Increasing the calculation of the pension from 25 to 35 years would reduce the benefit by 8.6%, slightly more than 100 euros
The new measure proposed by the Government to meet Brussels’ demands on pension savings, which involves extending the pension calculation period from the current 25 years to 35 years, would mean a reduction in the benefit of 8,6%, according to a study published on Thursday by the Pension Observatory of the University of Valencia and Extremadura.
In this report, the Observatory states that this extension “would mean an increase in contributions and at the same time a reduction in the initial average pension”. In particular, if this ten-year extension is implemented without any additional measures, we would be talking about a reduction in the initial pension of around 8.6%.
Thus, if one takes as a basis the last initial retirement pension paid in October, which was 1,195 euros, according to Social Security data, they would be cut 102.77 euros per pay; a scenario that unions already warn that it will not be fulfilled.
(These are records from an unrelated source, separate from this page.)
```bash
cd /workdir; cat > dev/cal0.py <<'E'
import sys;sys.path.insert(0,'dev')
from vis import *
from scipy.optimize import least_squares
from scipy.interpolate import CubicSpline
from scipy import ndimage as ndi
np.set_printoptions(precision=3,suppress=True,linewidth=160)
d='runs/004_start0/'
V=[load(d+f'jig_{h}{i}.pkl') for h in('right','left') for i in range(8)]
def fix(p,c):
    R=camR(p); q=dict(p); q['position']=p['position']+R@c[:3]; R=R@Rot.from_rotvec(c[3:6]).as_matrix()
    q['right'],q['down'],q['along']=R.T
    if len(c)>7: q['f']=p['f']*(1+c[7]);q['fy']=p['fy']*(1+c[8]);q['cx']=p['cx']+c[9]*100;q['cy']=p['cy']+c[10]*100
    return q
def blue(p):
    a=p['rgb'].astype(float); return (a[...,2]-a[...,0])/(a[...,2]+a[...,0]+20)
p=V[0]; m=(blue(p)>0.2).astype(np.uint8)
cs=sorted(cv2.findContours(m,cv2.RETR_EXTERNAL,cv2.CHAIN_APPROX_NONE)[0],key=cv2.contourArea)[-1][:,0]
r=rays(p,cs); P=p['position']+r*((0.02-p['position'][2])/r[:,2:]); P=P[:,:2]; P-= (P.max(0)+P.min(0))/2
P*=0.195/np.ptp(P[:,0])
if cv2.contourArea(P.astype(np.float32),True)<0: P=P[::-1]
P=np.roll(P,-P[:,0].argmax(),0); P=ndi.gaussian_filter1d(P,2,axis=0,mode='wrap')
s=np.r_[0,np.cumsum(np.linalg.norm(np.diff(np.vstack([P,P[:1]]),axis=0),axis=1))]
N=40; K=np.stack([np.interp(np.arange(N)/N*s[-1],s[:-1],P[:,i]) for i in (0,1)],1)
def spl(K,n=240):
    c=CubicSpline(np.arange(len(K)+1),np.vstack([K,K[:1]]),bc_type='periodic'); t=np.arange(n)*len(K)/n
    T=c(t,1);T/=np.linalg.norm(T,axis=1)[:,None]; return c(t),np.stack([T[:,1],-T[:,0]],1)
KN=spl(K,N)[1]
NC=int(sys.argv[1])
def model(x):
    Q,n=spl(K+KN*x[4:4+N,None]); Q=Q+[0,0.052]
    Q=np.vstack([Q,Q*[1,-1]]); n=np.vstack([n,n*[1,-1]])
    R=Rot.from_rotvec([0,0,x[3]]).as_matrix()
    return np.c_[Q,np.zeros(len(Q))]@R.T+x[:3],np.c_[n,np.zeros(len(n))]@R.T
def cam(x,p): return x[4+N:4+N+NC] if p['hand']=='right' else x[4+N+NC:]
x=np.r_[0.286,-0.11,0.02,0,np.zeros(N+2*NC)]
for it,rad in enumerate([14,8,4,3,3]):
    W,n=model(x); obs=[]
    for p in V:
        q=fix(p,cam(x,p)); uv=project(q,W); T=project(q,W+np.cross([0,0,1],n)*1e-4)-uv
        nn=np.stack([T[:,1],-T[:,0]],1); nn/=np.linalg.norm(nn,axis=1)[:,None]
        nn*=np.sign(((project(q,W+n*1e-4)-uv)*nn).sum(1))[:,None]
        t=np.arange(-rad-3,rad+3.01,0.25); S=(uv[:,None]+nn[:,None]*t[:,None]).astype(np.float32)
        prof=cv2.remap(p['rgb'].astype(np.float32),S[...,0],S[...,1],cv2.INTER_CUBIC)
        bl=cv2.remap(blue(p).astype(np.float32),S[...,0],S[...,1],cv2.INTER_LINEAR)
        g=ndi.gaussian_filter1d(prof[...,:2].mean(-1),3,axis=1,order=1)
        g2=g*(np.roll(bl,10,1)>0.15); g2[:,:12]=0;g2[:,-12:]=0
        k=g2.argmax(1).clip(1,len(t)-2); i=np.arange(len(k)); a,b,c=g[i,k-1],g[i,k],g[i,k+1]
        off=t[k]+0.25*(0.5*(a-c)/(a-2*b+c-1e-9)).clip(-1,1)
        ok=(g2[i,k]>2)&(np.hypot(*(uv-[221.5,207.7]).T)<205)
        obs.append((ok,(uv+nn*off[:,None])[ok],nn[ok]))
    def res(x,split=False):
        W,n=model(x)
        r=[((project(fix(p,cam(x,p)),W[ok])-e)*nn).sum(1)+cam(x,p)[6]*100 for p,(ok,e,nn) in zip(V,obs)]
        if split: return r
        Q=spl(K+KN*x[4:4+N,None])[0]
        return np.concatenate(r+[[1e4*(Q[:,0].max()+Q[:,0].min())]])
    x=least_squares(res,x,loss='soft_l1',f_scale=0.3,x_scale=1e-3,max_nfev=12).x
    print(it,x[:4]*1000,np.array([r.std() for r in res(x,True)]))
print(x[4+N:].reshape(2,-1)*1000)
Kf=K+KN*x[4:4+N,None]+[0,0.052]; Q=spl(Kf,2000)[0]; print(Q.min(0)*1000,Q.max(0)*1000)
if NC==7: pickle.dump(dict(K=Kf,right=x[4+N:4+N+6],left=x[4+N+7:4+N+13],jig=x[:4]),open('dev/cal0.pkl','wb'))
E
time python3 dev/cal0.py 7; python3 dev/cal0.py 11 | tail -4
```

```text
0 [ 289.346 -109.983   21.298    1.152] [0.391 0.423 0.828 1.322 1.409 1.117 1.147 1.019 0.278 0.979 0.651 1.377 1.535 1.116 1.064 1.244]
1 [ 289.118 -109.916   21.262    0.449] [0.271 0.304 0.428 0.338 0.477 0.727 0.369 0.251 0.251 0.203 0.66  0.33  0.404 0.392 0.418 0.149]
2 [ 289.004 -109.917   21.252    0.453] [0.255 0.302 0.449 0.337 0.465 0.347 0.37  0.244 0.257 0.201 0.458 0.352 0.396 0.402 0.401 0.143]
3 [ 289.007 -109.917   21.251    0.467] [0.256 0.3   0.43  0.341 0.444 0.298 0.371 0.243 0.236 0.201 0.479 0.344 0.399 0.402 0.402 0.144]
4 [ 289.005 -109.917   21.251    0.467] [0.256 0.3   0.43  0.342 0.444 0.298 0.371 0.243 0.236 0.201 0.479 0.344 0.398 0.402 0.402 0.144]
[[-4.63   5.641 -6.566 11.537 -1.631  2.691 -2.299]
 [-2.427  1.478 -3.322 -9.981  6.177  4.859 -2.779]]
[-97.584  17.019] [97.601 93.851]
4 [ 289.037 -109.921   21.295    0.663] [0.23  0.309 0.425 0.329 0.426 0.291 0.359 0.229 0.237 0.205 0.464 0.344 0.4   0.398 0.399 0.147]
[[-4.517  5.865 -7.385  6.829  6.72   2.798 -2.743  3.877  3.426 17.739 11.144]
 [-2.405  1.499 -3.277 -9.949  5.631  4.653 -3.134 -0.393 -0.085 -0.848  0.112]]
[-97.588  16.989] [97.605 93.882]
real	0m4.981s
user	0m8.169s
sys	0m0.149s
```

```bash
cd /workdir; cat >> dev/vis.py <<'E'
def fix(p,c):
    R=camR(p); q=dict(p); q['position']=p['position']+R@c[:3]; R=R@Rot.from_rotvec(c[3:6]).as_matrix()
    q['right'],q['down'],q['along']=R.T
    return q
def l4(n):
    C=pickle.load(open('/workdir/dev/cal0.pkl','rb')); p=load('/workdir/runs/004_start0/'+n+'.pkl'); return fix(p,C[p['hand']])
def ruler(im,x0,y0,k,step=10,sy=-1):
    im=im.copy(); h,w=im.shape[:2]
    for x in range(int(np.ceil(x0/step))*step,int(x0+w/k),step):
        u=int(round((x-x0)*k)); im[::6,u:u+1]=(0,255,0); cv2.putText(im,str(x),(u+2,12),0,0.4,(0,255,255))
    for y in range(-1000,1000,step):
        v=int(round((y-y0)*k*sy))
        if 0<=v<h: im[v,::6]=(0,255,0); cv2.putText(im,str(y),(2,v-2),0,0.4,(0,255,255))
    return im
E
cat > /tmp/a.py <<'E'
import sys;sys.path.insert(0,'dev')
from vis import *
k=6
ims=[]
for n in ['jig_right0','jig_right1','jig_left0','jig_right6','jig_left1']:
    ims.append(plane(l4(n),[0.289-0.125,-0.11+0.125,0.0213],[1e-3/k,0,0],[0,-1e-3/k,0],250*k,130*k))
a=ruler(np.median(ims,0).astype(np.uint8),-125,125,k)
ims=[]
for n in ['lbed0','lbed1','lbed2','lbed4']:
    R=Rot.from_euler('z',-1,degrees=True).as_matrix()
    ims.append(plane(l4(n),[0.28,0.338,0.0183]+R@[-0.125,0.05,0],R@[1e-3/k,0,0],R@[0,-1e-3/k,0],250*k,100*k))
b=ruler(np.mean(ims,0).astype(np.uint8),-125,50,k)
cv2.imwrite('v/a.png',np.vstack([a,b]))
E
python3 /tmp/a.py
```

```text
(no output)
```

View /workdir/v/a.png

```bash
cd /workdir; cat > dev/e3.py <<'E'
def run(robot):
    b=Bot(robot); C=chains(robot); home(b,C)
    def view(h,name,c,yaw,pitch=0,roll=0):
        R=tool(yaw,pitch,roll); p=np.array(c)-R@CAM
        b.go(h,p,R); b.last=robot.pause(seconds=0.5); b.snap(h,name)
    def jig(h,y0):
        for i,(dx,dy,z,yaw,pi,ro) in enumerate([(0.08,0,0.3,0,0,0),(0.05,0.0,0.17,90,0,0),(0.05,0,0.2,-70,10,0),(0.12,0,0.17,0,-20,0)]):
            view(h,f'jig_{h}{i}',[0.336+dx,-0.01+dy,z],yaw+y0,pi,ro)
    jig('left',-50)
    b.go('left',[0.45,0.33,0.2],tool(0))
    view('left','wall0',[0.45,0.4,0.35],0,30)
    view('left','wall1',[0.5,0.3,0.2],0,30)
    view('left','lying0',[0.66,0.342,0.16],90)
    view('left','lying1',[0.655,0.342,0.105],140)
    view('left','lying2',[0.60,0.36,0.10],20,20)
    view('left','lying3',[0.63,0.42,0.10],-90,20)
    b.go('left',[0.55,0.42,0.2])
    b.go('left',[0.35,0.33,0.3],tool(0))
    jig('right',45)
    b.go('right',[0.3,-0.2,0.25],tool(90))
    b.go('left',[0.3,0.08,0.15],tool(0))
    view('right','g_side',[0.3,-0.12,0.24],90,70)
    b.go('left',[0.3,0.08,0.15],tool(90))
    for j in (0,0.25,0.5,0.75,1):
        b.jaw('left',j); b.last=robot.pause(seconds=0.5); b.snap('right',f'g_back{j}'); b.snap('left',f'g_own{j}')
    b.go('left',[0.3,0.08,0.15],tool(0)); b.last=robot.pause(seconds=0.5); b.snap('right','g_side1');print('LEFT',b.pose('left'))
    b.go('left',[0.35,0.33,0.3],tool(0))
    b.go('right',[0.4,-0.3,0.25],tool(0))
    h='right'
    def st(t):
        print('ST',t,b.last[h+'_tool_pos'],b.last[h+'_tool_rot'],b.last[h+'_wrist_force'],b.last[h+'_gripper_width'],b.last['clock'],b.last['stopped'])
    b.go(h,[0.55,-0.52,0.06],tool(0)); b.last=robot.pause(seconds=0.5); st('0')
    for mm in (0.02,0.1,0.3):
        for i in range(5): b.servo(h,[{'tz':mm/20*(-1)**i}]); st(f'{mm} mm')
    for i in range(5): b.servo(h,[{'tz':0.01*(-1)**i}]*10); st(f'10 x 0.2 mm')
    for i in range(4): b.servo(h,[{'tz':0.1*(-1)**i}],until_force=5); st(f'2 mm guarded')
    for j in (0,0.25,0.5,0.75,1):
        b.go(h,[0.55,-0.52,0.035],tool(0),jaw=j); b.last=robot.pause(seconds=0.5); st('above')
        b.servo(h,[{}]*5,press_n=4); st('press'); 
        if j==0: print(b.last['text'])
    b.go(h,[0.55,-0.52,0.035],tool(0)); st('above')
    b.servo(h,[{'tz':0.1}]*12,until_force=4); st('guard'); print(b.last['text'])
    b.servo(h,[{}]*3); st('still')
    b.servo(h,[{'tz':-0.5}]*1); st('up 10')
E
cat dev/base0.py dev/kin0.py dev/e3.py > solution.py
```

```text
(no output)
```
UGT and CCOO have, in fact, asked the Minister for Inclusion, José Luis Escrivá, to stop obstructing the negotiations after the latter denied that the increase in the period over which the amount of the pension is calculated was a requirement of Brussels. Escrivá maintains that everything was a mistake and that his words were “misinterpreted”.
The minister added that the measure will be studied for workers with long careers or with gaps in contributions and will not imply in any case a reduction of the benefit.
“No, no, no. Absolutely not”, Escrivá said, visibly annoyed, in statements to RNE when asked whether extending the period of computation would mean a cut in the amount of benefits. ” What it will do is improve the situation of these people whose last years (quoted) are not the best”.